For what is easily the performance of his career Matthew McConaughey plays the charismatic yet charmless Ron Woodruff in this big screen telling of his true life story. There is no escaping that the movie completely rests on McConaughey’s shoulders as there is barely a scene in which he does not feature and he is effortlessly brilliant in each and every one of them. Defying all the archetypes we have come to associate with his on screen persona he shows gut punching vulnerability and a dark complexity that has certainly caught many previous detractors off guard. After undergoing truly shocking weight loss for this role he strikes a gaunt ghostly figure, but triumphantly reaches the audience on a universal human level rather than through a bulging chest or ripped abs. The same can be said of supporting co-star Jared Leto who gently shines as trans woman Rayon, breaching boundaries of gender identity to a place everybody can reach, summed up in the hauntingly delivered line: ‘I don’t want to die!’

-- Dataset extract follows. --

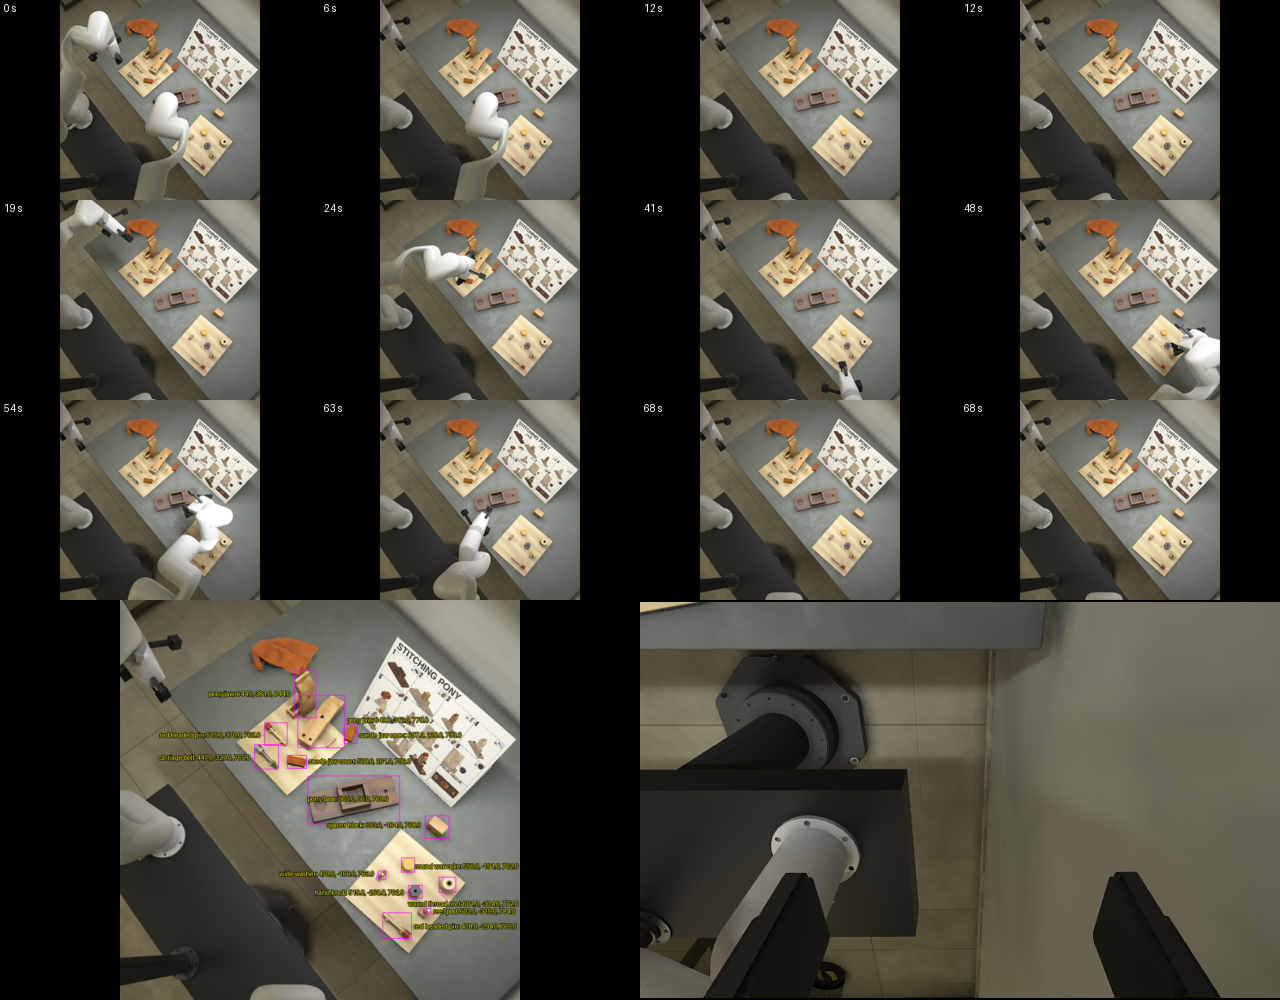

Minor online controversy surrounding the accuracy of the portrayal of Woodruff as a homophobe, with some even suggesting that he was bisexual, is understandable but a little misplaced. During that period in history many would favour keeping such things private and would not want to openly be associated with the gay community. While we can all agree that this damages the credibility of the narrative truth of the movie (he also had a daughter and a sister who have been completely erased) it does not take away any of the bigger truths about the situation with HIV in the 80s and the desperation of those who had been left for dead by their government and shunned by the wider community. 

Like many of the other historical movies hitting the big screen at the moment, The Railway Man and 12 Years a Slave come to mind, Dallas Buyers Club shows us a different side to a well known historical event furthering our understanding of the period and its struggles. The transformation of Woodruff in the film is clearly plotted and hard fought; he is no easy convert for the people he begins to treat, but through shared suffering and a common foe his outlook changes, just as anyone’s would when starring their own mortality square in the eye.

Combining historical elements with a well worked script and some career defining performances Dallas Buyers Club is profound without preaching and will connect with even the hardest of audiences by conveying its story in language that everyone can relate to.